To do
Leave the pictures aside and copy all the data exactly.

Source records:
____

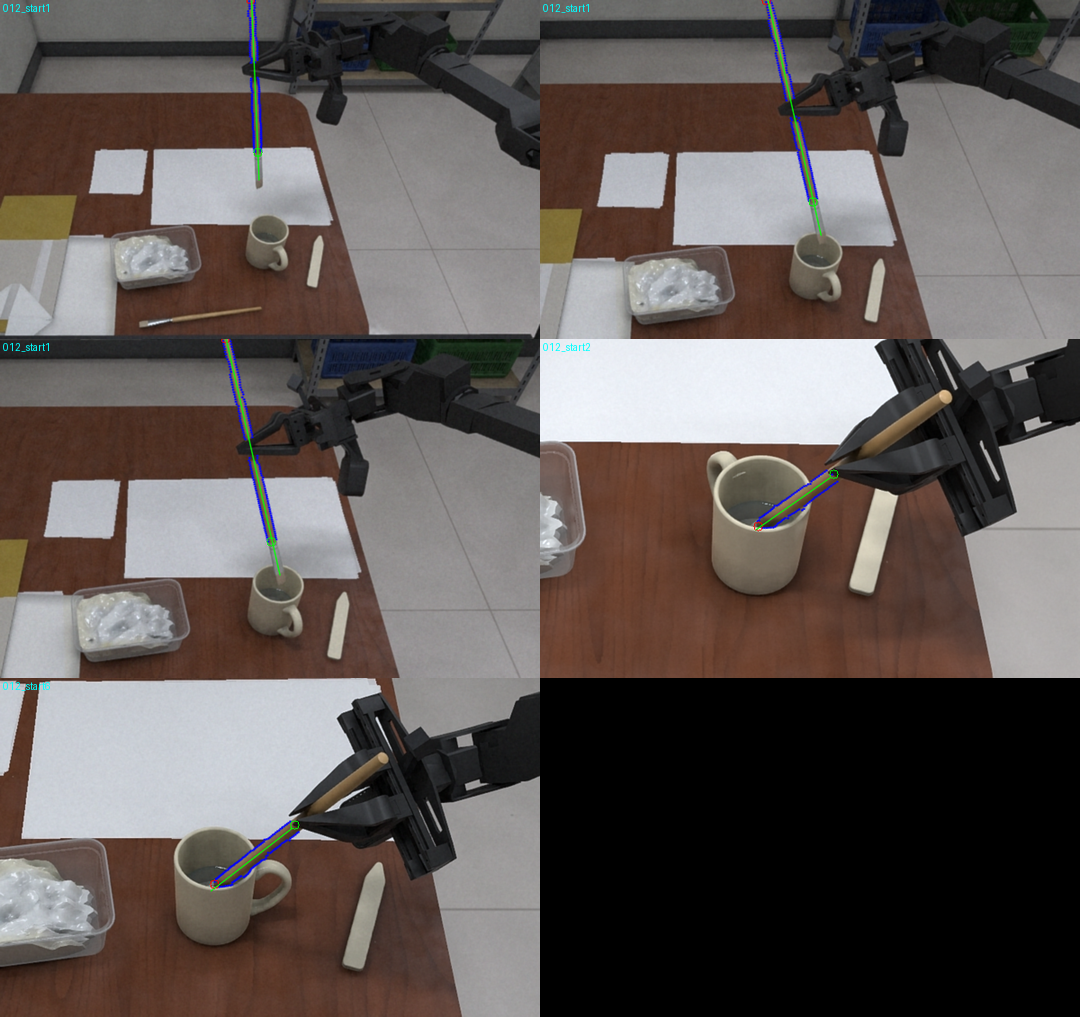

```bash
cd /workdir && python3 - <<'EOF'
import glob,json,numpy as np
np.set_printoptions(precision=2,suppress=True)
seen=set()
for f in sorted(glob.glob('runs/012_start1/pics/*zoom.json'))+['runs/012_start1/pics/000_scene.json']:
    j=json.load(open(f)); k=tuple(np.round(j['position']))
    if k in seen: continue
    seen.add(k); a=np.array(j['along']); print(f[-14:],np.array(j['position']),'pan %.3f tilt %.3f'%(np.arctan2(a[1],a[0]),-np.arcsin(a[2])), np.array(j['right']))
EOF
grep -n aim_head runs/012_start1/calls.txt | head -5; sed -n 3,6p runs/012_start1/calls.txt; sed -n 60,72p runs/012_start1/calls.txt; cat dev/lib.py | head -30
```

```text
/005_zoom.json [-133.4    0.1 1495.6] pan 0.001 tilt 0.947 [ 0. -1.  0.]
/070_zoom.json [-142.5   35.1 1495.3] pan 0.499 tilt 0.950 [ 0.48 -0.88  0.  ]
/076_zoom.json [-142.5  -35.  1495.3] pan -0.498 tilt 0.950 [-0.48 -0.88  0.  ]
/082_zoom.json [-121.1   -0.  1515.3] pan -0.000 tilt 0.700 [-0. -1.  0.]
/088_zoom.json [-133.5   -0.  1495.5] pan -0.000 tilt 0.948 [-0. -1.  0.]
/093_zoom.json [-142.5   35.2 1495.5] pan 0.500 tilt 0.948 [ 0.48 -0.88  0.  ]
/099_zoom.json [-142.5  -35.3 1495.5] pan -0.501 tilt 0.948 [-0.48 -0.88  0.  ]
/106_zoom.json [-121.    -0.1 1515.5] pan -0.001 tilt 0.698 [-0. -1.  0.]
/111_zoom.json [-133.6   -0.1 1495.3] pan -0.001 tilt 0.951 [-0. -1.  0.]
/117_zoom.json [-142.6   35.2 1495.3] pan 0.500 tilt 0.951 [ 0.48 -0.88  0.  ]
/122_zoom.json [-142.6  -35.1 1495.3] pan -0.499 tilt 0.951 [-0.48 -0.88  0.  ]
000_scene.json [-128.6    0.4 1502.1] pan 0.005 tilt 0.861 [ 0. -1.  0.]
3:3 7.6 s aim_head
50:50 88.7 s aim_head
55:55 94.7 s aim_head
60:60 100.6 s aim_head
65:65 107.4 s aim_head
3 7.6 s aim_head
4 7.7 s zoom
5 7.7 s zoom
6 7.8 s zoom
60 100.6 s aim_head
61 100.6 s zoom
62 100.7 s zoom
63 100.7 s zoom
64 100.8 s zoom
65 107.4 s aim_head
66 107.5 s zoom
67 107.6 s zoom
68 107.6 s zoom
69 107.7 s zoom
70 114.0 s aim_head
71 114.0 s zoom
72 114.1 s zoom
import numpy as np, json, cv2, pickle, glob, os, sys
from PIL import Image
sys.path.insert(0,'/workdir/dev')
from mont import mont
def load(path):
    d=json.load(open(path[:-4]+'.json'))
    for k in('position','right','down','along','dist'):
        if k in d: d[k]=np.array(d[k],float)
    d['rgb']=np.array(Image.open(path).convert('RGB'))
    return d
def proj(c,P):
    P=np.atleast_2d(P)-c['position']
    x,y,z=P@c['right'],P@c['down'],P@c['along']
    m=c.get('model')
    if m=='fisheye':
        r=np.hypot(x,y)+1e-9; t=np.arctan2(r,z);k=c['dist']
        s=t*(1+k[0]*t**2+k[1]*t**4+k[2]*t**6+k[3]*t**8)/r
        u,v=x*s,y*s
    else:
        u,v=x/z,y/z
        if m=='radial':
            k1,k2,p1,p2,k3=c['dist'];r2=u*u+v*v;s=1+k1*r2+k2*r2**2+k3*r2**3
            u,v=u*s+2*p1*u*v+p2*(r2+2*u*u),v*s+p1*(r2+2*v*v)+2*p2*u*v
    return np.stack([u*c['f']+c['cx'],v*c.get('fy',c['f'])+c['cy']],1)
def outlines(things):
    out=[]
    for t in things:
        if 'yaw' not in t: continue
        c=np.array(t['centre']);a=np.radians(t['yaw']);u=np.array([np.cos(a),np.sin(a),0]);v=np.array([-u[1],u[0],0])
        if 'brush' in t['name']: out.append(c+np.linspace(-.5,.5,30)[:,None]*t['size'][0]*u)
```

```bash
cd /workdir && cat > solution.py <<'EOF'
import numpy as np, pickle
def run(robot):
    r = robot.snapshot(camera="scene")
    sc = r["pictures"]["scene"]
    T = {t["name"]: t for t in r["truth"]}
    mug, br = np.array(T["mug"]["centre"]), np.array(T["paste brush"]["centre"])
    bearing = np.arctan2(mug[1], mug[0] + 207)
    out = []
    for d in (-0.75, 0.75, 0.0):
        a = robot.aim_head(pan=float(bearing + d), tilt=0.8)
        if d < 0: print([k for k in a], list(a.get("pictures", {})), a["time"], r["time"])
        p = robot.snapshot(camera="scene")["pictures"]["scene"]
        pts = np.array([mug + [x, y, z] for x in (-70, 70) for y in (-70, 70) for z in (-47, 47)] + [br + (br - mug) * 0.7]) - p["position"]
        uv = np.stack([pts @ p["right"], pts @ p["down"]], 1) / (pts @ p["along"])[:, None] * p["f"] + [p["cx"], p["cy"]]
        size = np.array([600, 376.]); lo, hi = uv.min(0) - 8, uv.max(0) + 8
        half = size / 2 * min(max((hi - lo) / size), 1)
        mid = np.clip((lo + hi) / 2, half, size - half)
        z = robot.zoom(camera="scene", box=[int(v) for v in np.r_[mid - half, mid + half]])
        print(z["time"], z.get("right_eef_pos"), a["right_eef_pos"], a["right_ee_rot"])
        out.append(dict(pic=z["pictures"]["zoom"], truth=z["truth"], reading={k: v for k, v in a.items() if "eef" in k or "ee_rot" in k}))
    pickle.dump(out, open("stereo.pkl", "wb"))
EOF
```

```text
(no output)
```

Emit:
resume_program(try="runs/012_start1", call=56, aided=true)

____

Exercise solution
```bash
cd /workdir && python3 - <<'EOF'
import glob,json,numpy as np
np.set_printoptions(precision=2,suppress=True)
seen=set()
for f in sorted(glob.glob('runs/012_start1/pics/*zoom.json'))+['runs/012_start1/pics/000_scene.json']:
    j=json.load(open(f)); k=tuple(np.round(j['position']))
    if k in seen: continue
    seen.add(k); a=np.array(j['along']); print(f[-14:],np.array(j['position']),'pan %.3f tilt %.3f'%(np.arctan2(a[1],a[0]),-np.arcsin(a[2])), np.array(j['right']))
EOF
grep -n aim_head runs/012_start1/calls.txt | head -5; sed -n 3,6p runs/012_start1/calls.txt; sed -n 60,72p runs/012_start1/calls.txt; cat dev/lib.py | head -30
```

```text
/005_zoom.json [-133.4    0.1 1495.6] pan 0.001 tilt 0.947 [ 0. -1.  0.]
/070_zoom.json [-142.5   35.1 1495.3] pan 0.499 tilt 0.950 [ 0.48 -0.88  0.  ]
/076_zoom.json [-142.5  -35.  1495.3] pan -0.498 tilt 0.950 [-0.48 -0.88  0.  ]
/082_zoom.json [-121.1   -0.  1515.3] pan -0.000 tilt 0.700 [-0. -1.  0.]
/088_zoom.json [-133.5   -0.  1495.5] pan -0.000 tilt 0.948 [-0. -1.  0.]
/093_zoom.json [-142.5   35.2 1495.5] pan 0.500 tilt 0.948 [ 0.48 -0.88  0.  ]
/099_zoom.json [-142.5  -35.3 1495.5] pan -0.501 tilt 0.948 [-0.48 -0.88  0.  ]
/106_zoom.json [-121.    -0.1 1515.5] pan -0.001 tilt 0.698 [-0. -1.  0.]
/111_zoom.json [-133.6   -0.1 1495.3] pan -0.001 tilt 0.951 [-0. -1.  0.]
/117_zoom.json [-142.6   35.2 1495.3] pan 0.500 tilt 0.951 [ 0.48 -0.88  0.  ]
/122_zoom.json [-142.6  -35.1 1495.3] pan -0.499 tilt 0.951 [-0.48 -0.88  0.  ]
000_scene.json [-128.6    0.4 1502.1] pan 0.005 tilt 0.861 [ 0. -1.  0.]
3:3 7.6 s aim_head
50:50 88.7 s aim_head
55:55 94.7 s aim_head
60:60 100.6 s aim_head
65:65 107.4 s aim_head
3 7.6 s aim_head
4 7.7 s zoom
5 7.7 s zoom
6 7.8 s zoom
60 100.6 s aim_head
61 100.6 s zoom
62 100.7 s zoom
63 100.7 s zoom
64 100.8 s zoom
65 107.4 s aim_head
66 107.5 s zoom
67 107.6 s zoom
68 107.6 s zoom
69 107.7 s zoom
70 114.0 s aim_head
71 114.0 s zoom
72 114.1 s zoom
import numpy as np, json, cv2, pickle, glob, os, sys
from PIL import Image
sys.path.insert(0,'/workdir/dev')
from mont import mont
def load(path):
    d=json.load(open(path[:-4]+'.json'))
    for k in('position','right','down','along','dist'):
        if k in d: d[k]=np.array(d[k],float)
    d['rgb']=np.array(Image.open(path).convert('RGB'))
    return d
def proj(c,P):
    P=np.atleast_2d(P)-c['position']
    x,y,z=P@c['right'],P@c['down'],P@c['along']
    m=c.get('model')
    if m=='fisheye':
        r=np.hypot(x,y)+1e-9; t=np.arctan2(r,z);k=c['dist']
        s=t*(1+k[0]*t**2+k[1]*t**4+k[2]*t**6+k[3]*t**8)/r
        u,v=x*s,y*s
    else:
        u,v=x/z,y/z
        if m=='radial':
            k1,k2,p1,p2,k3=c['dist'];r2=u*u+v*v;s=1+k1*r2+k2*r2**2+k3*r2**3
            u,v=u*s+2*p1*u*v+p2*(r2+2*u*u),v*s+p1*(r2+2*v*v)+2*p2*u*v
    return np.stack([u*c['f']+c['cx'],v*c.get('fy',c['f'])+c['cy']],1)
def outlines(things):
    out=[]
    for t in things:
        if 'yaw' not in t: continue
        c=np.array(t['centre']);a=np.radians(t['yaw']);u=np.array([np.cos(a),np.sin(a),0]);v=np.array([-u[1],u[0],0])
        if 'brush' in t['name']: out.append(c+np.linspace(-.5,.5,30)[:,None]*t['size'][0]*u)
```

```bash
cd /workdir && cat > solution.py <<'EOF'
import numpy as np, pickle
def run(robot):
    r = robot.snapshot(camera="scene")
    sc = r["pictures"]["scene"]
    T = {t["name"]: t for t in r["truth"]}
    mug, br = np.array(T["mug"]["centre"]), np.array(T["paste brush"]["centre"])
    bearing = np.arctan2(mug[1], mug[0] + 207)
    out = []
    for d in (-0.75, 0.75, 0.0):
        a = robot.aim_head(pan=float(bearing + d), tilt=0.8)
        if d < 0: print([k for k in a], list(a.get("pictures", {})), a["time"], r["time"])
        p = robot.snapshot(camera="scene")["pictures"]["scene"]
        pts = np.array([mug + [x, y, z] for x in (-70, 70) for y in (-70, 70) for z in (-47, 47)] + [br + (br - mug) * 0.7]) - p["position"]
        uv = np.stack([pts @ p["right"], pts @ p["down"]], 1) / (pts @ p["along"])[:, None] * p["f"] + [p["cx"], p["cy"]]
        size = np.array([600, 376.]); lo, hi = uv.min(0) - 8, uv.max(0) + 8
        half = size / 2 * min(max((hi - lo) / size), 1)
        mid = np.clip((lo + hi) / 2, half, size - half)
        z = robot.zoom(camera="scene", box=[int(v) for v in np.r_[mid - half, mid + half]])
        print(z["time"], z.get("right_eef_pos"), a["right_eef_pos"], a["right_ee_rot"])
        out.append(dict(pic=z["pictures"]["zoom"], truth=z["truth"], reading={k: v for k, v in a.items() if "eef" in k or "ee_rot" in k}))
    pickle.dump(out, open("stereo.pkl", "wb"))
EOF
```

```text
(no output)
```

Emit:
resume_program(try="runs/012_start1", call=56, aided=true)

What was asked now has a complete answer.